GOP senator from Nebraska: Party is enabling white supremacy

LINCOLN, Neb. (AP) — A Republican state lawmaker from Nebraska is blasting his party for “enabling white supremacy in our country” and calling on the state’s all-GOP congressional delegation to speak out against President Donald Trump’s inflammatory comments about minorities.

Sen. John McCollister, a moderate Republican from Omaha, made the comments on Twitter late Sunday in response to weekend mass shootings in Ohio and Texas that left more than 30 dead.
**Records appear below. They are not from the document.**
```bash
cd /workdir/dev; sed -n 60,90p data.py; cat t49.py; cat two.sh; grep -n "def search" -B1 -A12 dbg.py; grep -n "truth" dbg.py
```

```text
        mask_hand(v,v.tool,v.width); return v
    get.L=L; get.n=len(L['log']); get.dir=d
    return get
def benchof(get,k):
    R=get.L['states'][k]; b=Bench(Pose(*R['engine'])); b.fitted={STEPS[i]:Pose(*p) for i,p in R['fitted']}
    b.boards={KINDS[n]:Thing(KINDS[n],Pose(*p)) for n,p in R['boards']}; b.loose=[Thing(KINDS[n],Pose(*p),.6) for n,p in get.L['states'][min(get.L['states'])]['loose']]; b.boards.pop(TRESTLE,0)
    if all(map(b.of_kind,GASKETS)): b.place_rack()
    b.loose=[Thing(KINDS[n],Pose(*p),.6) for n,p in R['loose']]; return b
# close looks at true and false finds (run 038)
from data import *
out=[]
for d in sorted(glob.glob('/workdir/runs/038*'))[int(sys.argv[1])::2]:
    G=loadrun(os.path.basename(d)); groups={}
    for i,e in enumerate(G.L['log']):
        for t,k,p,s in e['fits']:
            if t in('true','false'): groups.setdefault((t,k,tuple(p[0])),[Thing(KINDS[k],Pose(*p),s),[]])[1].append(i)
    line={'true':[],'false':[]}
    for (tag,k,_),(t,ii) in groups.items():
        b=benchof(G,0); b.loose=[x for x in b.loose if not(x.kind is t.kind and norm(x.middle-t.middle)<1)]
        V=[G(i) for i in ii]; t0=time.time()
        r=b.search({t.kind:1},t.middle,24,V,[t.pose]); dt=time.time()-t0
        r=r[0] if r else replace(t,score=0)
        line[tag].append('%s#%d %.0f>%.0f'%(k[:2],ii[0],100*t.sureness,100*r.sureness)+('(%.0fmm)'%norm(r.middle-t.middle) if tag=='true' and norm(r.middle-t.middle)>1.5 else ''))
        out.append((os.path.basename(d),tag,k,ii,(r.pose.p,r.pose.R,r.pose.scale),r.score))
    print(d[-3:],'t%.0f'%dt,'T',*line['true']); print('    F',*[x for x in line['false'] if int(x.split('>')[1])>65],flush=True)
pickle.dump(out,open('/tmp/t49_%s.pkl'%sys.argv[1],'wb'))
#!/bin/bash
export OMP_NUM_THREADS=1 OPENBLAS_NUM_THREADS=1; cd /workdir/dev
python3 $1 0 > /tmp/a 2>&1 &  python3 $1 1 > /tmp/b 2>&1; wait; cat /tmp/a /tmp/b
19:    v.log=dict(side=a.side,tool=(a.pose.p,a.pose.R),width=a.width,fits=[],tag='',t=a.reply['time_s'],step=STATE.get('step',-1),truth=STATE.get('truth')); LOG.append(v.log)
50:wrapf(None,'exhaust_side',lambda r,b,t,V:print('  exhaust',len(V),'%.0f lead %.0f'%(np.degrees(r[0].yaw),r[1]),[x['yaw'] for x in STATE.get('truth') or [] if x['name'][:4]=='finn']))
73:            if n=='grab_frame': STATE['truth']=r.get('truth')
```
Officials have said the suspect in the El Paso, Texas shooting posted an online diatribe against immigrants before that shooting.

In an interview Monday, McCollister said the shooting was a “tipping point” for him to call out his party, although he doesn’t plan to change his affiliation.

“I hope big-name Republicans will be more willing to take a strong stand against some of the lack of moral activity by some of our Republican office holders,” McCollister said.

In a string of Twitter postings, McCollister singled out President Donald Trump, “who continually stokes racist fears in his base.”

“The Republican Party is enabling white supremacy in our country,” he wrote. “As a lifelong Republican, it pains me to say this, but it’s the truth.”

McCollister pointed to Trump’s vulgar description of African countries during an immigration discussion with lawmakers and his public statement that four liberal, minority congresswomen should “go back” to their countries of origin. All four of the House Democrats are American citizens and three were born in the United States.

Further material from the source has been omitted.